La libertad de expresión fue una característica de Occidente desde el siglo XVIII. Fue el cimiento sobre el cual se construyó el régimen político respaldado por las clases medias: la democracia. Dejó de ponerse en duda el principio según el cual la voluntad general surgiría del debate entre las opiniones más diversas. Toda violación de esa libertad se veía como un golpe a la resolución de los conflictos por la vía pacífica.
Sin embargo, a principios del siglo XX, cuando Occidente se vio sumido en la guerra, los británicos y posteriormente los estadounidenses no vacilaron en utilizar medios modernos de propaganda no sólo contra sus enemigos sino también frente a sus propios compatriotas.
Los gobiernos supuestamente democráticos instauraban entonces programas destinados a engañar a sus conciudadanos.
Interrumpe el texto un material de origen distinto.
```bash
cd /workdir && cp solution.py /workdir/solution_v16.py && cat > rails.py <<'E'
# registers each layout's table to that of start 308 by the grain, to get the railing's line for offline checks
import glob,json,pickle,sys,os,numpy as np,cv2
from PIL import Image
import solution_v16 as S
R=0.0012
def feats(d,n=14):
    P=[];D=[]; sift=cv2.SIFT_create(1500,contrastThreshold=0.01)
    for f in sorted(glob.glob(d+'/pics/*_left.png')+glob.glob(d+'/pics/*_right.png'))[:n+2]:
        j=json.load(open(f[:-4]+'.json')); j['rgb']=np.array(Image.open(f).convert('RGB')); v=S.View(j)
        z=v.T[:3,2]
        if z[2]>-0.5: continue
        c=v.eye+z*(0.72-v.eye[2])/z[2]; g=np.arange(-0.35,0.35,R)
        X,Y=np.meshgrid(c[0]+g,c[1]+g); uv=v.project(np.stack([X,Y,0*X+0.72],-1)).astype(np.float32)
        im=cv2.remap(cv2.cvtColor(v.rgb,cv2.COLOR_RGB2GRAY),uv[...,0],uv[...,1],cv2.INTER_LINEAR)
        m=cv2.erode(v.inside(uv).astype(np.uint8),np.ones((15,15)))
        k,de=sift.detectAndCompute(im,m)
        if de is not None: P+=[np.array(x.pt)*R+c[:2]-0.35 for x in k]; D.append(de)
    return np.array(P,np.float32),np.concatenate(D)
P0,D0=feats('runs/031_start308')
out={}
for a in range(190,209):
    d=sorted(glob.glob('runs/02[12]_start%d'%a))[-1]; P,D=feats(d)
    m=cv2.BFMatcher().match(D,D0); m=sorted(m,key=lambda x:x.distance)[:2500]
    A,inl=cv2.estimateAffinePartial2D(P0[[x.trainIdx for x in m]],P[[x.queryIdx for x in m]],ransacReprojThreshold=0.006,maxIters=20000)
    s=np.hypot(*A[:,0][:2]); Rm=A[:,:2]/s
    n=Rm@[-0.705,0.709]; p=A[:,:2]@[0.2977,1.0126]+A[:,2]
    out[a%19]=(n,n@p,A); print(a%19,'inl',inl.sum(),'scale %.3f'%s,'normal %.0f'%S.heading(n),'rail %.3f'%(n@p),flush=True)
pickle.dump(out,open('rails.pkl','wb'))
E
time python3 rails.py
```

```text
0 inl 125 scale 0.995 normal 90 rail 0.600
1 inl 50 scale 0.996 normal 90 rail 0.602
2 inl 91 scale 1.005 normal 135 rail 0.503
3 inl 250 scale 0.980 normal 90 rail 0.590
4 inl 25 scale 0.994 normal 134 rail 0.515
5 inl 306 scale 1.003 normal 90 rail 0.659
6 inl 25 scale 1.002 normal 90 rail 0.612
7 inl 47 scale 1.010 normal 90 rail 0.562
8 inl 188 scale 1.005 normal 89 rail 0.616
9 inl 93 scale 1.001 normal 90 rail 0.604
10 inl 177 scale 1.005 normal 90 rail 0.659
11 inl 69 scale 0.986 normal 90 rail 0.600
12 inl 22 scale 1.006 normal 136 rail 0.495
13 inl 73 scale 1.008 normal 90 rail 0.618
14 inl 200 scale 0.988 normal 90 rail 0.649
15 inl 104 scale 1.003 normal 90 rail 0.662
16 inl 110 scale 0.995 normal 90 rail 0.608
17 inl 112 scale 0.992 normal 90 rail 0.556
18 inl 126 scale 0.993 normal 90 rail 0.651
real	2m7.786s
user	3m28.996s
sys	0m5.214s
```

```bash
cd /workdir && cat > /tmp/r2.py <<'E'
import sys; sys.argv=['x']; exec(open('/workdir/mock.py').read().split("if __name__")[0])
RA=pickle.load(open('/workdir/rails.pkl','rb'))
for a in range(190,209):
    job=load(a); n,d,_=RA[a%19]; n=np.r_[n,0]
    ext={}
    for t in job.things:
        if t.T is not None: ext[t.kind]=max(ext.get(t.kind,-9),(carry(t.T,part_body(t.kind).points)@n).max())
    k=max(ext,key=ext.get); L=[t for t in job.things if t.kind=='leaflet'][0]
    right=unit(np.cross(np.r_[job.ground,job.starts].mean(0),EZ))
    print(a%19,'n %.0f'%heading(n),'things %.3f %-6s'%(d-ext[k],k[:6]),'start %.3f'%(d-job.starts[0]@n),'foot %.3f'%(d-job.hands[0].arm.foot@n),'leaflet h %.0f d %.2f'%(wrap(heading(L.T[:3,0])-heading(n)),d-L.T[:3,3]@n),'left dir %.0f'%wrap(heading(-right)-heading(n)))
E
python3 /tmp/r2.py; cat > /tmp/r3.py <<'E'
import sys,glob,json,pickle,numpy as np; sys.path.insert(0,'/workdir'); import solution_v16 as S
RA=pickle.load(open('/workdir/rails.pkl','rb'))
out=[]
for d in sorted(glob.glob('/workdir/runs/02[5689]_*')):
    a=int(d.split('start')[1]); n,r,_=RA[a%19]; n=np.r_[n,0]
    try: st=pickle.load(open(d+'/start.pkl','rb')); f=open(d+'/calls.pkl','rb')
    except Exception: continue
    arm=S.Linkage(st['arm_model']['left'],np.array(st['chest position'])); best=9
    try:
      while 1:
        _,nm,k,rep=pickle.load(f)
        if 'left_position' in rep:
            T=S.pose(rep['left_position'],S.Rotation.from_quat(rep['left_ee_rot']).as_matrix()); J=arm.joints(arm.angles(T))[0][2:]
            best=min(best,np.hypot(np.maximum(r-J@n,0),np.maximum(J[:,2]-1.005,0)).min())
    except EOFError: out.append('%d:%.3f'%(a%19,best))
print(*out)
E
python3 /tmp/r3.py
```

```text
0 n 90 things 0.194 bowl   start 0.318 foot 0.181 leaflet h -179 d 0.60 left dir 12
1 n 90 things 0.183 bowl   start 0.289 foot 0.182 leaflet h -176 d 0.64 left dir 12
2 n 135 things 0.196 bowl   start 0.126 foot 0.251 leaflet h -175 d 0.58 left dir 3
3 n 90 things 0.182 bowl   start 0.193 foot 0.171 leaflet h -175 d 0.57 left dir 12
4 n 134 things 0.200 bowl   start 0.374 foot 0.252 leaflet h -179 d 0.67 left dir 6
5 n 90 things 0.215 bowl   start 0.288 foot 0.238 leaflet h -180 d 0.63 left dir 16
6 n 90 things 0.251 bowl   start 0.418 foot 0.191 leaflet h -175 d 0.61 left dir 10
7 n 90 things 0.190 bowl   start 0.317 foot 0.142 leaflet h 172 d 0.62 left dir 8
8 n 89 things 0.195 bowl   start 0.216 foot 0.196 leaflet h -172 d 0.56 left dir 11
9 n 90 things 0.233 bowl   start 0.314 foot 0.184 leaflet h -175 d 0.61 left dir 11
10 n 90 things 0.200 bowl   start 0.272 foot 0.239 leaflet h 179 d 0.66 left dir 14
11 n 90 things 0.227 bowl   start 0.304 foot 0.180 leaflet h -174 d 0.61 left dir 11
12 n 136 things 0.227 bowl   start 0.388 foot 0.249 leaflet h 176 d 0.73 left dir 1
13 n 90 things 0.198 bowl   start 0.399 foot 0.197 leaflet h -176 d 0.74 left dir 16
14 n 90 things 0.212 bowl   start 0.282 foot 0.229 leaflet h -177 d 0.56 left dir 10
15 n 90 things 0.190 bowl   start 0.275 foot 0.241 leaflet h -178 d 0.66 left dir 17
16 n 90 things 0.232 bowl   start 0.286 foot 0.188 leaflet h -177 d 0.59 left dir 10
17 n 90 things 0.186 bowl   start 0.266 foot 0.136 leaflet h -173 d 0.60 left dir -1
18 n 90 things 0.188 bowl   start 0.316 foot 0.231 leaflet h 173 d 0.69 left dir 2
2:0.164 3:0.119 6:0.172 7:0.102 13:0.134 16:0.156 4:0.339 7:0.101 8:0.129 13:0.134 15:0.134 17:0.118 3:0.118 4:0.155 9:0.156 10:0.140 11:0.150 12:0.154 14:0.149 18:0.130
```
Al final de aquella guerra, los británicos enorgullecían de su éxito, dejando entrever el posible uso de la propaganda en tiempo de paz. Así que, con el inicio de la Segunda Guerra Mundial, se dio de lado a la democracia y la libertad de expresión, se reactivó la propaganda, primeramente en Italia y en Alemania y después en todo Occidente.
Hace ahora 75 años que los gobiernos de Occidente juran que defienden sus «valores» y que ya no usan la propaganda interna.
Como en los años 1930, el sistema capitalista actual se ve amenazado por el recrudecimiento de las desigualdades entre los electores. Pero eso está sucediente ahora de una manera nunca vista anteriormente. En medio de la crisis de 1929, el industrial Henry Ford que la remuneración de un patrón no debía exceder en 40 veces el salario de uno de sus obreros y hoy resulta que Elon Musk gana 38 millones y medio de veces el salario de algunos de sus empleados estadounidenses. Ante tal desigualdad, el principio democrático de «un hombre, un voto» ya no tiene absolutamente nada que ver con la realidad.
Es en ese contexto que Occidente cuestiona en la práctica la libertad de expresión. Las redes sociales, principalmente Facebook y Twitter, han aplicado la censura contra gobiernos e incluso contra un presidente estadounidenses en funciones. Pero al hacerlo no estaban violando la Constitución ya que esta garantiza la libertad de expresión únicamente frente a los abusos del poder político.
Por cierto, que Elon Musk haya comprado Twitter y que ahora diga que quiere convertir esa plataforma numérica en una red libre no cambia nada de lo sucedido. La idea de que “hay cosas que no pueden decirse” ya está incrustada en las mentes.
Los intelectuales perciben que el cambio de régimen económico y política que ya está en marcha. Y en los últimos año, muchos de esos intelectuales se han convertido en repetidores del poder, ya sea este financiero o político, abandonando así su función de críticos.
Sea cual sea la evolución ulterior, esos intelectuales estarán siempre del lado del mango, nunca bajo el martillo. Hace 6 años que nos hablan constantemente de las fake news, o sea de la información sesgada, y nos repiten que es necesario controlar lo que la gente dice o escribe. Ese discurso establece una diferencia entre quienes están “del lado de la verdad” y quienes supuestamente dicen y escriben cosas “equivocadas”. Ese discurso niega el principio de la igualdad democrática.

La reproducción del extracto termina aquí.